Opinión

Crimen y castigo

Un hombre ha sido apuñalado por su pareja. No es cuestión de entrar en un debate cutre que plantee el escalón entre violencia de género o doméstica ya que, en un Estado de derecho, es intolerable que haya víctimas más importantes que otras. Tan muerta es la infeliz que cae a manos de su pareja como el peatón que fallece tras ser arrollado  por un conductor ebrio. Ninguno de los dos va a resucitar, dejando ambos deudos desconsolados. La sociedad debe rehuir el amparo a unos huérfanos permitiendo en otros el riesgo de exclusión social.

Por mucho intereses que haya de por medio, las cifras hablan por sí solas. Que frente a 25.000.000 de varones españoles, 44 hayan asesinado a su pareja o ex pareja en el 2016, demuestra de manera indiscutible que bajo ningún concepto constituye un problema social sino una cuestión criminal. La verdadera violencia, incluyendo a la de género, se dirime más bien en el ámbito doméstico,  económico, social y laboral, donde a una gran mayoría de mujeres le toca la peor parte.

Sería conveniente revisar esa política centrada en una parcela de violencia para redoblar esfuerzos en buscar una salida a todo tipo de agresión ya que, si no se ataja primero de raíz su causa, la respuesta indeseada se manifestará de cien maneras diferentes.

La solución pasa por acabar con las condiciones y circunstancias que conducen al asesinato, al abuso, al maltrato..., sea contra una mujer, un hombre, un anciano o un niño. No hay mayor error que empecinarse en damnificados sectoriales que, lejos de aportar un remedio, limitan el escenario a la contabilidad anual de víctimas, como fondo para que algunos políticos aprovechen la fotografía en las plazas de las ciudades durante un minuto de silencio, que no devuelve a nadie a la vida. Si lo que se pretende es remediar el luctuoso balance hay que abordar de una vez por todas las causas como una cuestión general, oponiendo al desastre la educación y la cultura. 

¡Pero he ahí qué gran dilema! No somos un país aislado en el mundo. Coexistimos con otras formas de vida y pensamiento en pugna constante con todo pacifismo unilateral. El reguero de atentados diseminado por Europa en el último lustro es prueba fehaciente.

Por otro lado tendríamos que enfrentarnos a nuestros propios demonios. ¿Cómo abordar la violencia en nuestra sociedad, bajo la doble moral de permanecer indiferentes a los sinnúmeros genocidios de las guerras olvidadas en África, en matanzas cotidianas de Honduras, El Salvador, Nicaragua y México, o en ejecuciones sumarias en Siria? ¿Cómo convencer a los niños occidentales de lo abyecto del infanticidio mientras devastamos a pueblos enteros con bombas de racimo, indiferentes a ese gran río de sangre que baña a Oriente Medio? ¿Cómo persuadir a nadie con la paz, tolerando explotación sexual de niños de Sierra Leona, de adolescentes del Este europeo o de jóvenes asiáticas y africanas, o el abuso laboral de la población adulta e infantil latinoamericana, africana y asiática? ¿Suena lejos? ¿Por qué tolerar que en nuestro país una trabajadora o una directiva cobre menos que un hombre por hacer el mismo trabajo, con dificultades y exigencias añadidas para ascender en el escalafón?

Tenemos una dura tarea por delante.

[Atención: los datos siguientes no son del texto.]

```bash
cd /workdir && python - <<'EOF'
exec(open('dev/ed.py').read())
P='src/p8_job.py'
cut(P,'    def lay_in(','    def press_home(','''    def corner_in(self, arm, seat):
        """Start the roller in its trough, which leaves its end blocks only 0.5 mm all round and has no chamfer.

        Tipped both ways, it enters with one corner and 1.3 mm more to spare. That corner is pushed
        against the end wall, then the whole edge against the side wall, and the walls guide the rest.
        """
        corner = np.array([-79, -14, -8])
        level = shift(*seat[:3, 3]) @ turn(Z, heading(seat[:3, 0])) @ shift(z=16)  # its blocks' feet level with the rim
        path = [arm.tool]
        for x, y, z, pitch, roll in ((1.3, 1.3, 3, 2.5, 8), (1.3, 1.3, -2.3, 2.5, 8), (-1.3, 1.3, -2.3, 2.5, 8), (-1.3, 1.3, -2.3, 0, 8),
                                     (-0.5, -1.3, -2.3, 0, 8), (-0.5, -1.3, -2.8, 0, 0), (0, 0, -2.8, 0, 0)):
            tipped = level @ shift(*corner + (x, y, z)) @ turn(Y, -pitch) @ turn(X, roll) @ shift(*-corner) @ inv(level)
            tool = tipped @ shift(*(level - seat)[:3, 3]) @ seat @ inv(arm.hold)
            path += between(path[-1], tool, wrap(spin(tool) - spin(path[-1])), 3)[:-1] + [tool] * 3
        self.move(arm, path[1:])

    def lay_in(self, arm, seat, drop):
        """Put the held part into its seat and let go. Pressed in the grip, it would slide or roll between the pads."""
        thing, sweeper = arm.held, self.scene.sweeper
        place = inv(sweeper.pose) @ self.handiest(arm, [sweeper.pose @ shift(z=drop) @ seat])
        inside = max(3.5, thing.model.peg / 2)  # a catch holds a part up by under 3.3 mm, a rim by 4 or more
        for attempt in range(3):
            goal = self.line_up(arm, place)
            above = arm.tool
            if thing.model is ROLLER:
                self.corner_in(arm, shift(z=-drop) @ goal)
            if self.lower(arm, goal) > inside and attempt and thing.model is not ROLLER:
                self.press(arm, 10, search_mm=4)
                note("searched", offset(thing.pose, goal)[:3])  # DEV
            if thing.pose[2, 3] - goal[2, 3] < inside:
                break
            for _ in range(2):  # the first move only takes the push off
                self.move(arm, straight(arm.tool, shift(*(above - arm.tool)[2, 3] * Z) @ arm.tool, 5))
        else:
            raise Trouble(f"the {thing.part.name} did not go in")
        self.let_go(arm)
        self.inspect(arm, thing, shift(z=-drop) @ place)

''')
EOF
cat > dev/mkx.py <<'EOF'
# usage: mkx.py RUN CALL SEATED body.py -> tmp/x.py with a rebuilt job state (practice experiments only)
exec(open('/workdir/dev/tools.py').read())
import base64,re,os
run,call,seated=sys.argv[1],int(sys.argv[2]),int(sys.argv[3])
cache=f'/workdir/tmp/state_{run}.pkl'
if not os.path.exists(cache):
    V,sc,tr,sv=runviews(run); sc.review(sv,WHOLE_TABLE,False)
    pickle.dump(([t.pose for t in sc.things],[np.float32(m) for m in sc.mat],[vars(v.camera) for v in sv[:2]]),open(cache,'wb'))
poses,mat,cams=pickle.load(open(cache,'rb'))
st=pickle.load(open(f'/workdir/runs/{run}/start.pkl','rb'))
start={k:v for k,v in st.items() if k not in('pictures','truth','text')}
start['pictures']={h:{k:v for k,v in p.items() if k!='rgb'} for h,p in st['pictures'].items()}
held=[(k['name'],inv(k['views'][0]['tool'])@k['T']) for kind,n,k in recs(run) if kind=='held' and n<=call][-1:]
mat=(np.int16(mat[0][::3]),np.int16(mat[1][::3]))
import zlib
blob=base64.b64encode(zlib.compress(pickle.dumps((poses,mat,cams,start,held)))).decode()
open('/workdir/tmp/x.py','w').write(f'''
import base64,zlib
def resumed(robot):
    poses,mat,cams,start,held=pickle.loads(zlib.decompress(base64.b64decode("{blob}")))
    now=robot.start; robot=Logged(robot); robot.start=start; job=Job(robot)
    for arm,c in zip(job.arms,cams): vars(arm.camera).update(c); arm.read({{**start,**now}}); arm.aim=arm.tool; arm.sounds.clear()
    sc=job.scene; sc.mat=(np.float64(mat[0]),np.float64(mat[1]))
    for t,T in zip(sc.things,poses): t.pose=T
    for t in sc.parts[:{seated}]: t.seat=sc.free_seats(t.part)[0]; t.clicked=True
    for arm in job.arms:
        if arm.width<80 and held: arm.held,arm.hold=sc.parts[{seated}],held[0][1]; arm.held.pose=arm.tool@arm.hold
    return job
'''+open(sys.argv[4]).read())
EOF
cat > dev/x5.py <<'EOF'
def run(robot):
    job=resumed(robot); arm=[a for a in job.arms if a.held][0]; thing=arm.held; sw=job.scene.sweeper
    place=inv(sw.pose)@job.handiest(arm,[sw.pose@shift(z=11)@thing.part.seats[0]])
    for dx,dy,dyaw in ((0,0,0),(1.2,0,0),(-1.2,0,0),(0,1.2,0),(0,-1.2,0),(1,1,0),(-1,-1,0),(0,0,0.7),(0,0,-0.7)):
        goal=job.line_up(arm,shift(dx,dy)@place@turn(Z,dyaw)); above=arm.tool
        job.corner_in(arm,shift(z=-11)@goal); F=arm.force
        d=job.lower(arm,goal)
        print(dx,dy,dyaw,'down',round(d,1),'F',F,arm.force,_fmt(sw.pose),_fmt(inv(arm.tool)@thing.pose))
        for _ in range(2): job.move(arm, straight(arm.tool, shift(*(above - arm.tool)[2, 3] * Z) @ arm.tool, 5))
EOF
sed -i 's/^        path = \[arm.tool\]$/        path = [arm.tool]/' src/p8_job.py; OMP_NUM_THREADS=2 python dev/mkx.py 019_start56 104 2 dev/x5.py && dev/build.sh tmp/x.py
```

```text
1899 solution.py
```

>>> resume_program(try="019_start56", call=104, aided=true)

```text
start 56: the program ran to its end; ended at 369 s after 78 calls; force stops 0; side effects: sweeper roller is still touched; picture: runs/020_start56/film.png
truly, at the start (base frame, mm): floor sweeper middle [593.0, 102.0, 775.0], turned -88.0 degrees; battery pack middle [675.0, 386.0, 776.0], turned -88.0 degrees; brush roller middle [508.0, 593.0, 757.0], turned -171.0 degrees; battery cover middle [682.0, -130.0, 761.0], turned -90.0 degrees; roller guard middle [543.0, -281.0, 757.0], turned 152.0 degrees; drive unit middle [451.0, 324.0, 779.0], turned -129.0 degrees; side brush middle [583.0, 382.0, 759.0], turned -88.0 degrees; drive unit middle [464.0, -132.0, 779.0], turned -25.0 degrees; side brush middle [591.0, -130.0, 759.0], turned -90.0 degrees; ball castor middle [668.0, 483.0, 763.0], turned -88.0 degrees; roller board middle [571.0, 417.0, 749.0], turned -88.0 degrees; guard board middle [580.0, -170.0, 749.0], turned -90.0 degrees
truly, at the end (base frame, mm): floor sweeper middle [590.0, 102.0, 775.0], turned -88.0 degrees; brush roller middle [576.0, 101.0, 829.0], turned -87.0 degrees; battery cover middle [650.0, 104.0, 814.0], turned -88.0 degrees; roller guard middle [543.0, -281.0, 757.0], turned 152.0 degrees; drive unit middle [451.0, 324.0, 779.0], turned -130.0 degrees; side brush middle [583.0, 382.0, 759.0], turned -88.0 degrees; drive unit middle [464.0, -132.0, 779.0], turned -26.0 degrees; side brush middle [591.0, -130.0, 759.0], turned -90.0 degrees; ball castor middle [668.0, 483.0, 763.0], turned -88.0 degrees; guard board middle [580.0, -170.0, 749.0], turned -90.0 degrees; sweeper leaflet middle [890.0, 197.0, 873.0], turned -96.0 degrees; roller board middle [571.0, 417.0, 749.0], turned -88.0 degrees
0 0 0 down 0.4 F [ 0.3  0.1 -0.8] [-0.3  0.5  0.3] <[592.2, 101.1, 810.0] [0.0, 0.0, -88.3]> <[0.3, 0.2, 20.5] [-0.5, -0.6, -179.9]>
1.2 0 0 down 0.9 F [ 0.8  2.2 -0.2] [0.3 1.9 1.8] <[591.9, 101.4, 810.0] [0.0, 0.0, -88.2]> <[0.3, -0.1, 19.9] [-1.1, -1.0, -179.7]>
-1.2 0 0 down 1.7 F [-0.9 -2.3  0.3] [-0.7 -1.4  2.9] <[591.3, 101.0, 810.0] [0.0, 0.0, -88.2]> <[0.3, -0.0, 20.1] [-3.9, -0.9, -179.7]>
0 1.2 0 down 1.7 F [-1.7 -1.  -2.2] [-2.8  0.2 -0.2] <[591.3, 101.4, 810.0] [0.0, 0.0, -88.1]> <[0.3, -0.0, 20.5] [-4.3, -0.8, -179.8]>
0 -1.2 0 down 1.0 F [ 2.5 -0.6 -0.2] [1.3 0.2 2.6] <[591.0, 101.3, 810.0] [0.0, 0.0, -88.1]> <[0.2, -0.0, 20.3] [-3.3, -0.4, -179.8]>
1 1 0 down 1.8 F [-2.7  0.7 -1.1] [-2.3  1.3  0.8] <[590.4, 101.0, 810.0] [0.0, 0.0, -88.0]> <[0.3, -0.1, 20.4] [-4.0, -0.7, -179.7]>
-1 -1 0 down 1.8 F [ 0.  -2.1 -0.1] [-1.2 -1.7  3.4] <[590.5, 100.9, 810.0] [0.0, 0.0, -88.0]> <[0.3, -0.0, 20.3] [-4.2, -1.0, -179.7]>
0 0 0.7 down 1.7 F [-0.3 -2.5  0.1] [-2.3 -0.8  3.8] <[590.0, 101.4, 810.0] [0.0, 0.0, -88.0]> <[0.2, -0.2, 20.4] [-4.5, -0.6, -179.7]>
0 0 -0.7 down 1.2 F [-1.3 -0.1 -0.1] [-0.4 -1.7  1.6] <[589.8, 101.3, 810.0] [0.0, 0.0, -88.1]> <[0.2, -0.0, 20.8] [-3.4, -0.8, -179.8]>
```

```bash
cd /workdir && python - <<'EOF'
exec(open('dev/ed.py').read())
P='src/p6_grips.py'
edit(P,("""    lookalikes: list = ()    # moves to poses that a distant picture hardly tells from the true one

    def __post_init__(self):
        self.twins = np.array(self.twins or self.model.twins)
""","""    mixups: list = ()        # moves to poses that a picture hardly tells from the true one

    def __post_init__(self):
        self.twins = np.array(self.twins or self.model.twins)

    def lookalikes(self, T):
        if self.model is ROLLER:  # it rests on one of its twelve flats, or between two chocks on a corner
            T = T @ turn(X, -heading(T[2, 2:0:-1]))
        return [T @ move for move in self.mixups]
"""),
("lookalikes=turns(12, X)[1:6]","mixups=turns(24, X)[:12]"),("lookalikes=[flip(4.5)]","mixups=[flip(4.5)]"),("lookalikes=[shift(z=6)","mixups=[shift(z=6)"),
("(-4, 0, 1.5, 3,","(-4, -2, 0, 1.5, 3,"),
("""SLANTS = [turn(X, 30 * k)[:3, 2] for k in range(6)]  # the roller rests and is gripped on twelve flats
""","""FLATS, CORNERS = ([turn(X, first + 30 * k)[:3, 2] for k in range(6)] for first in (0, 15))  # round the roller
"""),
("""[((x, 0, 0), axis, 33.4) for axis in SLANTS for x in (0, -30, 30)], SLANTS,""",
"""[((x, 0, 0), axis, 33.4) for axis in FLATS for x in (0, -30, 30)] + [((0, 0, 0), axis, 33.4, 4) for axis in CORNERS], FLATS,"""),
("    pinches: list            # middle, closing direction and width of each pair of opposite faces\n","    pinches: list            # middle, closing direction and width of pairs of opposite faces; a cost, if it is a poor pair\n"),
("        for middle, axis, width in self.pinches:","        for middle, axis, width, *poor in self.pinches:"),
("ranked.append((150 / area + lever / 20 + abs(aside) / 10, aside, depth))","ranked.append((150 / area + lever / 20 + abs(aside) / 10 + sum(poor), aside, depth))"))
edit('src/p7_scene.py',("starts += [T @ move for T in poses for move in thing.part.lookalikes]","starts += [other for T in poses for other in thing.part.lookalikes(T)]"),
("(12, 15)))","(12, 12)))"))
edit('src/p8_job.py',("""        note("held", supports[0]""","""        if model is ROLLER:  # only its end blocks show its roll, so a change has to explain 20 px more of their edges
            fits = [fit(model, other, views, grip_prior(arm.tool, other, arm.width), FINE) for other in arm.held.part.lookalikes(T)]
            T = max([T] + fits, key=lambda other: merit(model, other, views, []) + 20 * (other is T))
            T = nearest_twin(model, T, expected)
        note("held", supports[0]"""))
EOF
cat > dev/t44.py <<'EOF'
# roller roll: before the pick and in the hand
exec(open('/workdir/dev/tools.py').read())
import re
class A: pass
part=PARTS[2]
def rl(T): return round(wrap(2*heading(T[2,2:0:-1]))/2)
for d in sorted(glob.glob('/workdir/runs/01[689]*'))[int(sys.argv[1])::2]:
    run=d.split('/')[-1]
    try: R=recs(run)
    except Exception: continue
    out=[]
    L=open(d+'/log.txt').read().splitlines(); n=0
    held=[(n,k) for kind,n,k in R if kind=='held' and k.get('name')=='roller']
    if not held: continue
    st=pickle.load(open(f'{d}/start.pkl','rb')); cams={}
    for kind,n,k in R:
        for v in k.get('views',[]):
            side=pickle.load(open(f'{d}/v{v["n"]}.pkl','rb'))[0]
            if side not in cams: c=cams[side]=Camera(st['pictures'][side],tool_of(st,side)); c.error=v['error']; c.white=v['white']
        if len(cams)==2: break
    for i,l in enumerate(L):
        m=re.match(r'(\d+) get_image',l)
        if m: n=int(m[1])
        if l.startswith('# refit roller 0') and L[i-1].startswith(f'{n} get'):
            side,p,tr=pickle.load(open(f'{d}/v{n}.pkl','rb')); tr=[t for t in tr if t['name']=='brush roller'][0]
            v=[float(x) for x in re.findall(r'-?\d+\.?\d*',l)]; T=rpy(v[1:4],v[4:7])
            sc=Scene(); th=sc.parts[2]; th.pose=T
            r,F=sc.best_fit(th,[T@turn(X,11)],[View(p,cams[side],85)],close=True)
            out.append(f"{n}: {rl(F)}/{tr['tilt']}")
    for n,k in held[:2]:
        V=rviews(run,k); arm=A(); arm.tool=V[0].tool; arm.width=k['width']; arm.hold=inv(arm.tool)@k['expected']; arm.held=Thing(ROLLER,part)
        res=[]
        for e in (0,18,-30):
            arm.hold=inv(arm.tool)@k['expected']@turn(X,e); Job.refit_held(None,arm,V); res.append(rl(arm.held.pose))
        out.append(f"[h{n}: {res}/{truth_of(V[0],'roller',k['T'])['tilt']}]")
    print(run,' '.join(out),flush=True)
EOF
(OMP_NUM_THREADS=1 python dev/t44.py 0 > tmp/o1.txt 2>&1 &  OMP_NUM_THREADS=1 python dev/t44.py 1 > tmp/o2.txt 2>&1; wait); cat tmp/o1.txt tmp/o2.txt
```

Asegurarnos de que las mujeres compitan en igualdad de derechos, obligaciones y oportunidades en el mercado laboral y en la vida social. Educar para que tengan idénticos derechos que los hombres. Pero no porque sean madres, hijas o hermanas sino por ser personas. Y educar en la paz, la ética y el civismo. En el compromiso por un mundo mejor. Porque nuestras conciencias no necesitan que nadie les diga lo que está bien o mal. Es la sociedad la que precisa una nueva visión que la conduzca a una revolución. A la evolución, no tanto de la especie como del medio, porque como dijo Napoleón, sólo hay dos fuerzas en el mundo, la espada y el espíritu. A largo plazo, la espada será siempre conquistada por el espíritu.